ARCAPA is a rare congenital cardiac anomaly that occurs in most cases in isolation. It can, however, be associated with other congenital heart defects, most commonly an APW (10.8%), followed by VSD (6.3%) and ASD (4.9%) [3]. Additional associations include TOF, BAV, PDA, and CoA. ARCAPA associated with patent ductus arteriosus is a rare entity, with just 7 (3.1%) cases of 223 reported in a literature review since 1950 by Guenther et al. [3]. ARCAPA is frequently diagnosed incidentally [1, 3]. The clinical presentation of patients with ARCAPA was found to be quite variable, and the patients may be completely asymptomatic or may present with murmur, angina, dyspnea, heart failure, or sudden cardiac death [3, 5].

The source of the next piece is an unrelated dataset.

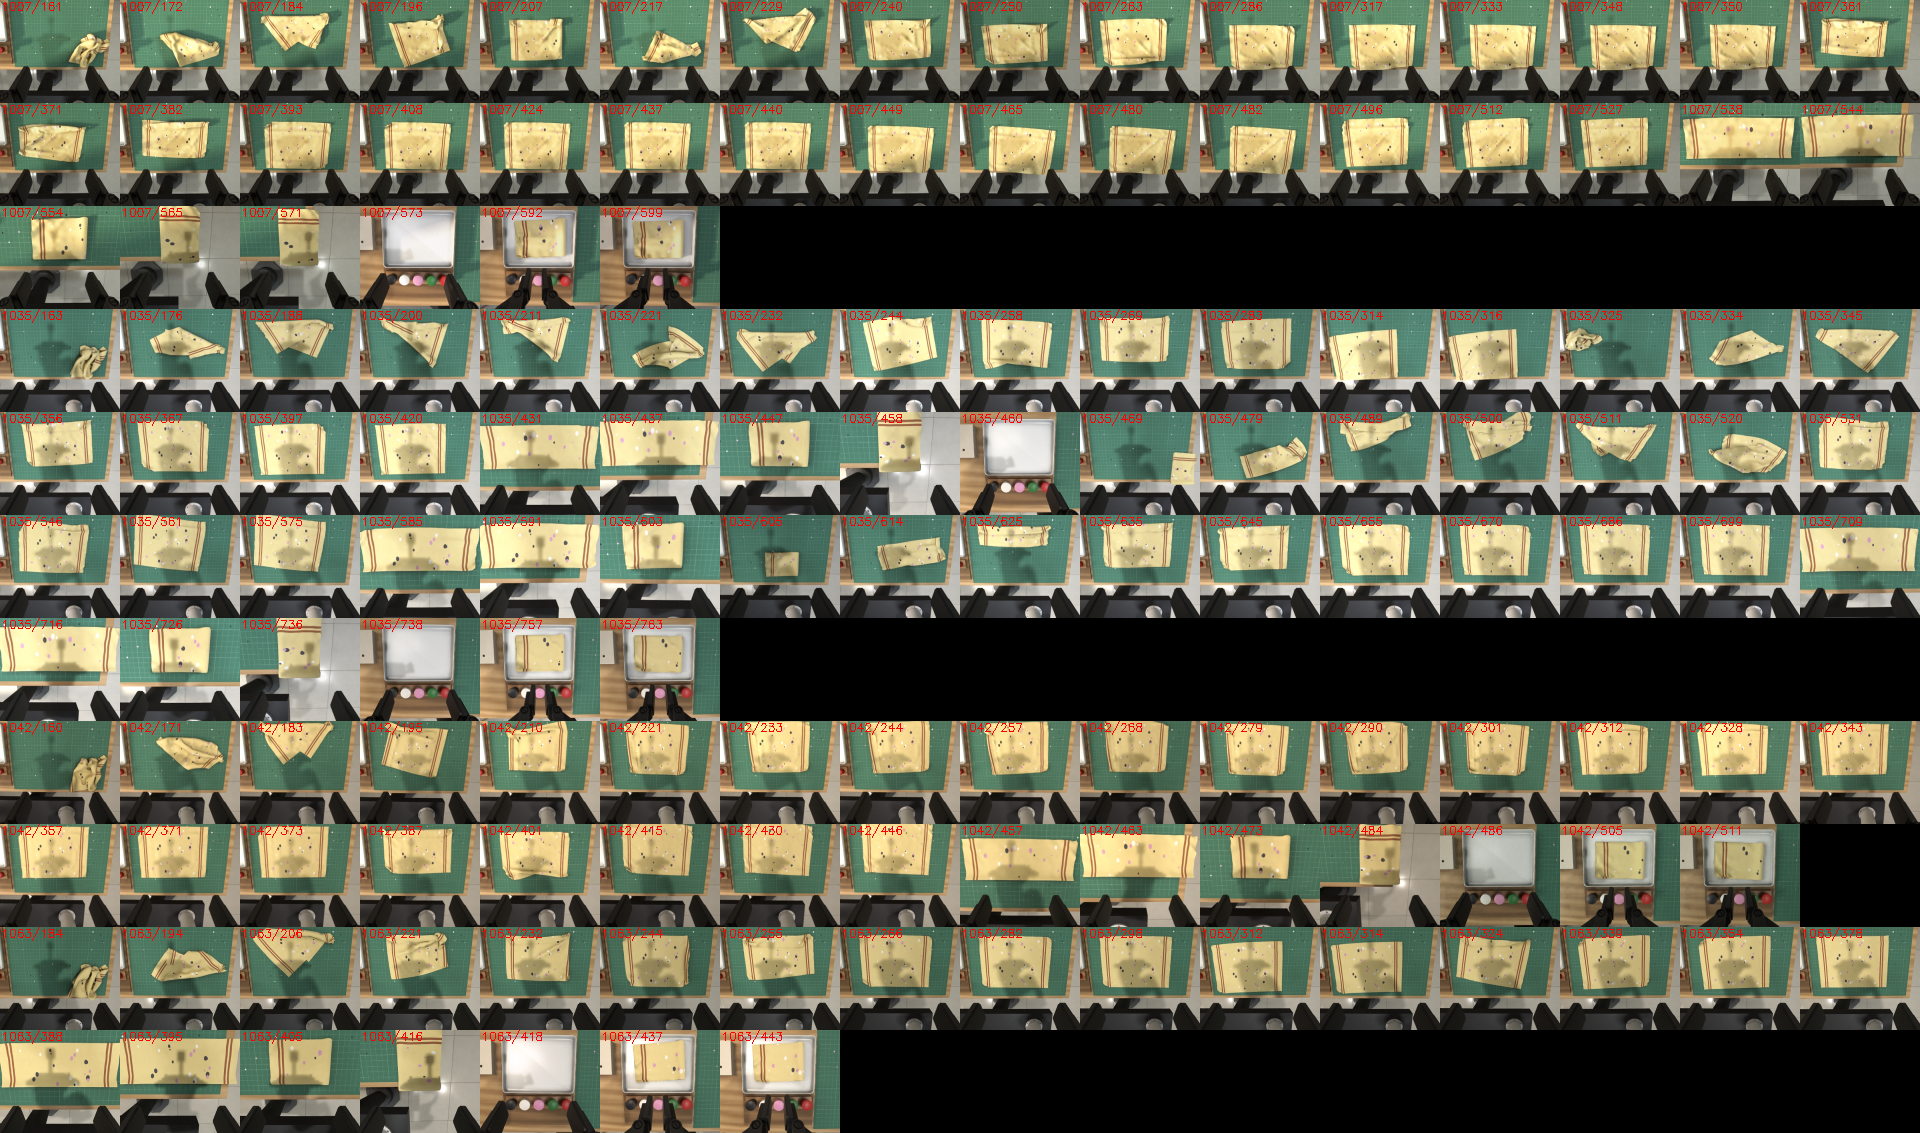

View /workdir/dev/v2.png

Unlike patients with an anomalous left coronary artery from the pulmonary artery (ALCAPA), patients with ARCAPA typically present later in life if no associated congenital heart defect is present. This is because the right ventricle has a lower oxygen demand than the left ventricle, and ventricular ischemia is less common in ARCAPA than in ALCAPA [4].
The presence of a significant left-to-right shunt, such as an APW, PDA, or VSD, in association with an anomalous coronary artery maintains high pulmonary artery pressure and antegrade delivery of oxygenated blood, allowing coronary artery flow through the anomalous coronary artery from the pulmonary artery to be maintained and myocardial ischemia to be less likely to develop, which may mask the diagnosis. Furthermore, these patients’ clinical presentations predominantly display symptoms of a left-to-right shunt via the APW, PDA, or VSD [4].
Various surgical techniques have been described for treating ARCAPA, including simple ligation, different types of bypass grafting, subclavian artery graft, intrapulmonary baffle (Takeuchi technique), and the most commonly employed method, direct coronary reimplantation into the aorta [1, 6]. At our center, we prefer to establish a dual coronary artery supply through direct coronary reimplantation with a trap-door technique.
In conclusion, the association of ARCAPA and PDA is a rare congenital cardiac anomaly. This case highlights the importance of considering congenital coronary anomalies in children presenting with significant left-to-right shunts. Surgical correction involving direct reimplantation of the anomalous coronary artery offers excellent outcomes. Regular follow-up is necessary to monitor for any late complications.